The mango vase is in our dining room, I still wear my wool sweater on very cold days, and the cutting board (although it is beginning to split) and chef’s knife are still in use — I used them last night to prepare the delicious spiced chickpea stew with coconut and turmeric for a friend who is soon to head to Alaska for the summer. The leather wallet wore out a long time ago, as did the seal on the flask. And my watch was stolen in the house burglary the day of the Triangle Bloggers Bash.

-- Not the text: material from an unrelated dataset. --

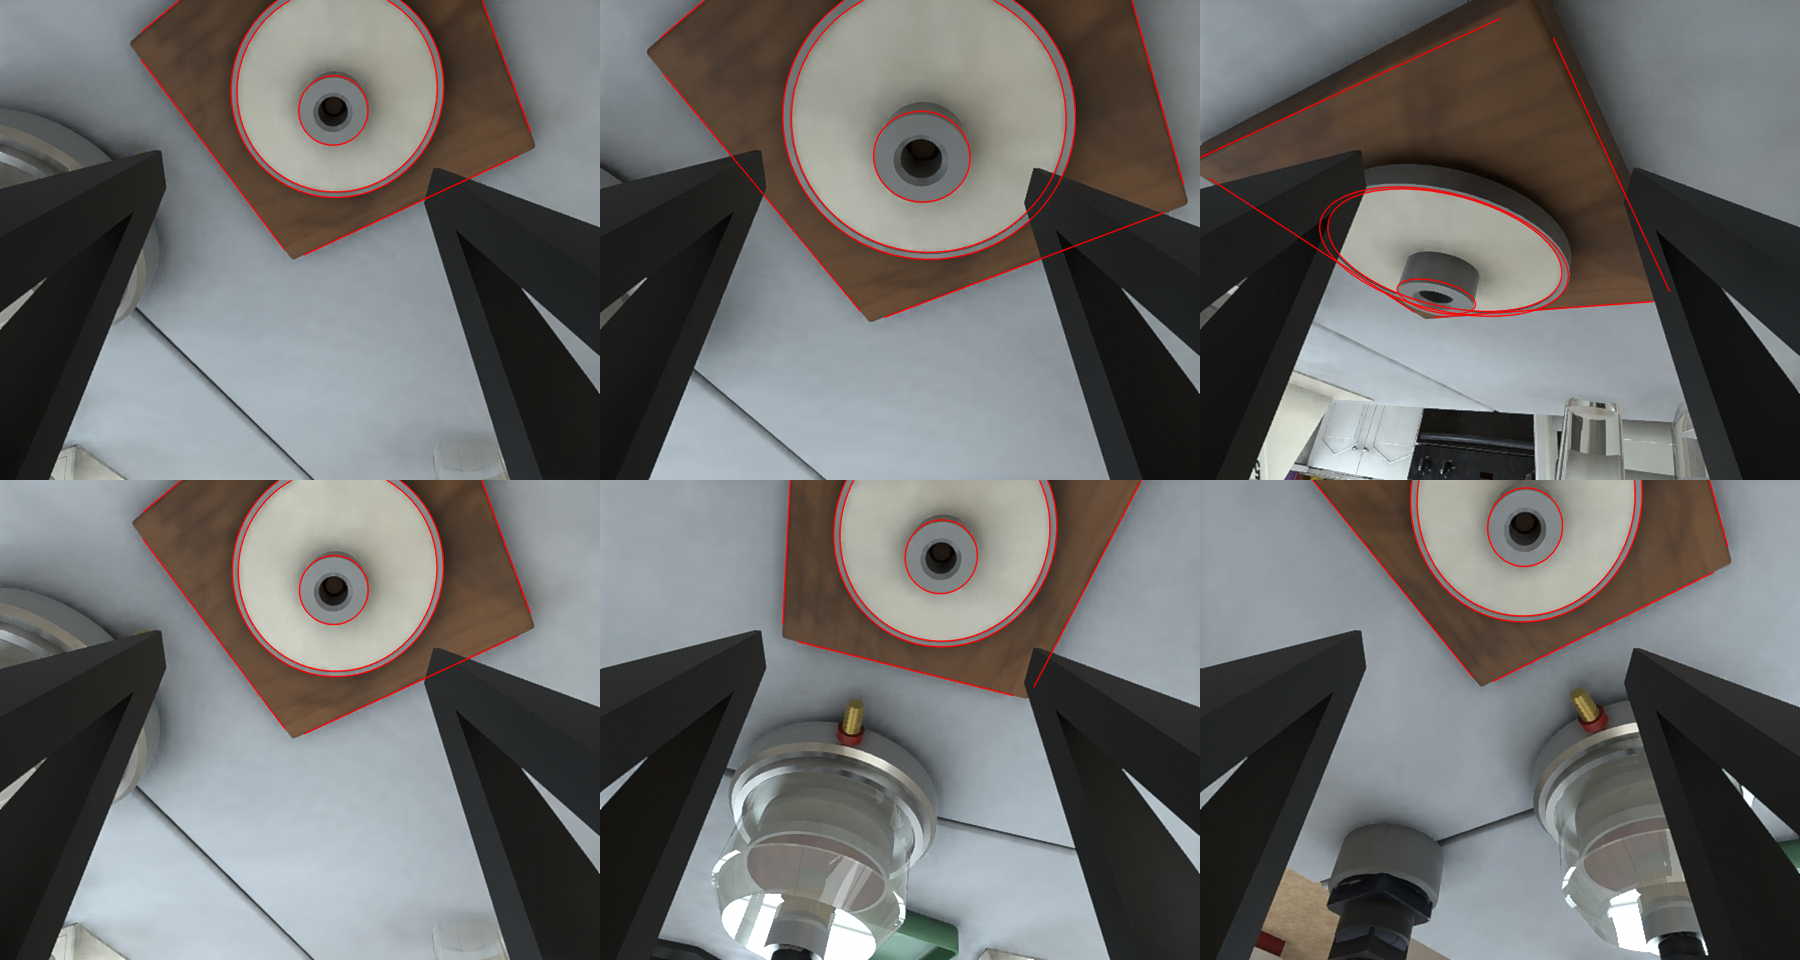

Now, fifteen years later, I’ve replaced the watch with another Tissot. It’s a joy to look down at my wrist and see this beautiful piece of time keeping, and it brings back good memories of younger days globetrotting with Erin.
Describing a train wreck
by Anton Zuiker on February 1, 2021
I’m reading Caste: The Origin of our Discontents, by Isabel Wilkerson, and here’s just one of the new insights I’m getting from this book. On page 54, Wilkerson writes:
The overarching rule was that the lowest caste was to remain low in every way at all times, at any cost. Every reference was intended to reinforce their inferiority. In describing a train wreck, for instance, newspapers would report, “two men and two women were killed, and four Negroes.”
I immediately recalled my blog post from Jan. 1, 2019, Streets of danger, in which I wrote about an accident involving a street car on which my great-grandmother, Frances Zuiker, had been a passenger. The 1936 Chicago Tribune article that described the accident did exactly what Wilkerson explains.
In my blog post, I understood the article to be reflecting the racism of the time.
Now I better understand that that newspaper was actually reinforcing the “living, breathing entity” that is caste in this country.
More insights to come as I slowly read this book.